C.

PIKIRAN SEBAGAI ISI PESAN KOMUNIKASI Secara elementer komunikasi berarti proses penyampaian pesan oleh seseorang kepada orang lain, atau oleh seorang komunikator kepada komunikan. Seperti telah di singgung pada bab-bab terdahulu, pesan komunikasi ini terdiri dari dua aspek, yakni aspek pertama isi pesan (the content of the message), dan aspek kedua lambang (symbol). Isi pesan komunikasi terutama adalah pikiran, ada kalanya juga perasaan, tetapi hanya merupakan faktor pengaruh saja; lambang umumnya adalah bahasa, oleh karena hanya bahasa dibandingkan dengan lambang-lambang lain seperti kial (gesture), gambar, warna, isyarat, dan lain-lain yang mampu memberi makna kepada segala hal dalam kehidupan manusia, baik kepada yang konkret maupun konsep yang abstrak. Pentingnya bahasa sebagai lambang, oleh karena tanpa bahasa, pikiran sebagai isi pesan tidak mungkin dikomunikasikan. Oleh krena itu pula bahasa melekat pada pikiran, sehingga bahasa tidak mungkin dilepaskan pada pikiran. Tegasnya orang berpikir dengan bahasa. Kemampuan berpikir adalah ciri khas manusia makhluk yang derajatnya lebih tinggi daripada makhluk-makhluk lain di dunia. Dalam filsafat komunikasi masalah berpikir sebagai fungsi komunikator ini perlu di telaah secara mendalam, setidak-tidaknya mengenai dua hal, yakni intesita berpikir dan sistematika berpikir. 1. INTENSITAS BERPIKIR Berpikir dapat didefinisikan sebagai kemampuan manusia untuk mencari arti bagi realitas yang muncul di hadapan kesadarannya dalam pengalaman dan pengertian (Huijbers:1986.116). Jadi komunikasi dapat di definisikan sebagai kemampuan manusia untuk mengutarakan pikirannya kepada orang lain. Fungsi berpikir menyangkut dua aspek yang penting dalam diri manusia yang dinamakan “wissen” atau mengetahui dan seperti telah di singgung tadi “verstehen” atau mengerti atau memahami secara mendalam. Dalam kehidupannya manusia sebagai makhluk sosial berpikir mengenai realitas sosial yang dalam prosesnya berlangsung secara horizontal atau berpikir secara sensitivorasional dan secara vertikal atau berpikir secara metarasional.

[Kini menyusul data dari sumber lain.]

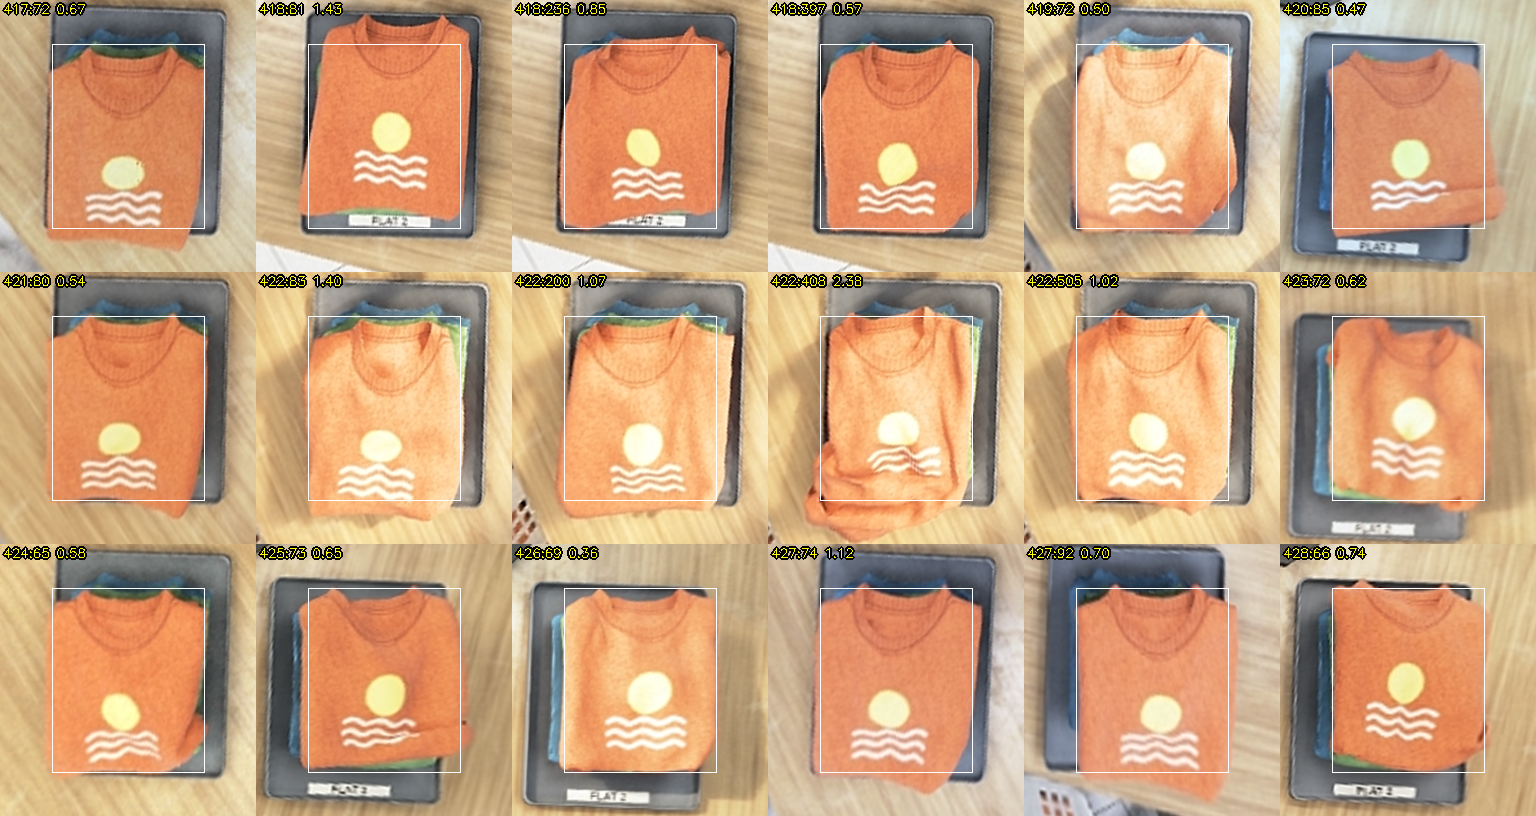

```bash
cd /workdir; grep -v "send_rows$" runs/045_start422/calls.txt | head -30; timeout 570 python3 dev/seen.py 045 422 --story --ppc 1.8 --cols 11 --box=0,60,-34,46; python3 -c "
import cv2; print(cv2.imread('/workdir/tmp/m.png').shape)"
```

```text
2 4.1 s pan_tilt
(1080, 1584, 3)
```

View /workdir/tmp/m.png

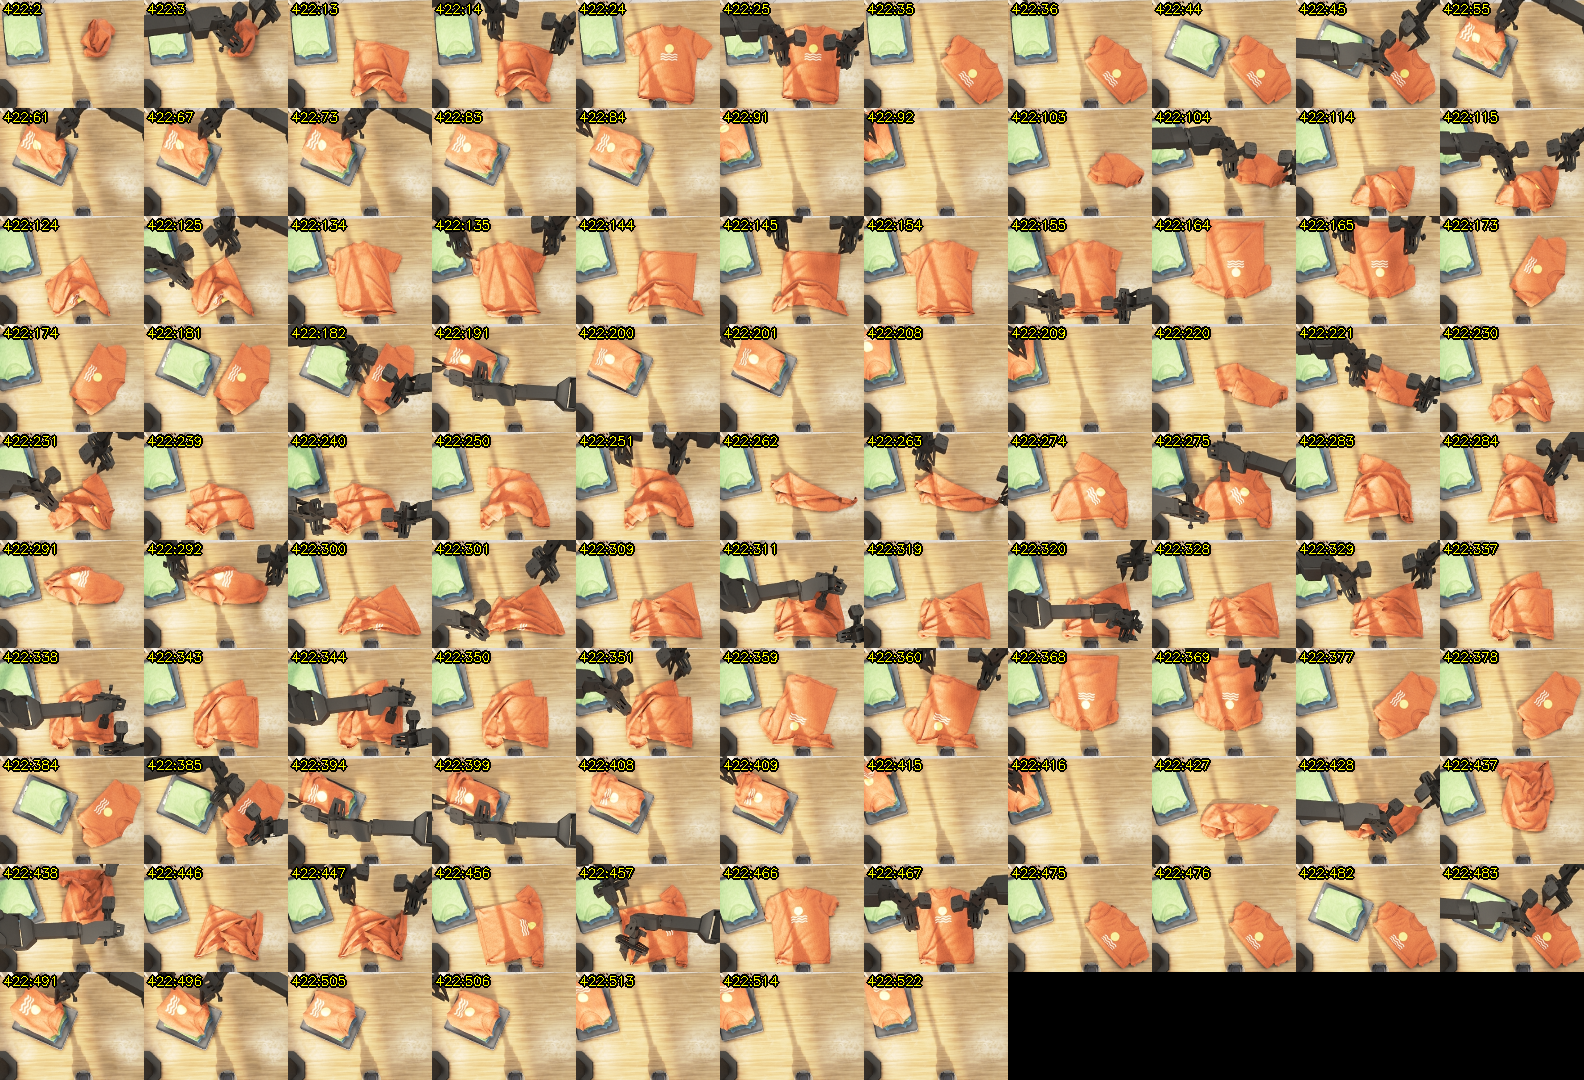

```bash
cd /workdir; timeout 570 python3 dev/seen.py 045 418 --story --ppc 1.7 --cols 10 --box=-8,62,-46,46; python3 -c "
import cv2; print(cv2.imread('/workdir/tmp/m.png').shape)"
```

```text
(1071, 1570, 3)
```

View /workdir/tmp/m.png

a) Berpikir sensitivo-rasional Secara horizontal manusia berpikir mengenai suatu realitas dengan dilandasi pengalaman sebagai rekaman dan penginderaan selama hidupnya, rekaman dari fungsinya sebagai komunikan dalam setiap proses komunikasi yang melibatkan dirinya. Maka, apabila ia berkomunikasi secara horizontal yang berkisar pada persoalan tahu dan mengetahui, sifatnya menjadi sensitivorasional.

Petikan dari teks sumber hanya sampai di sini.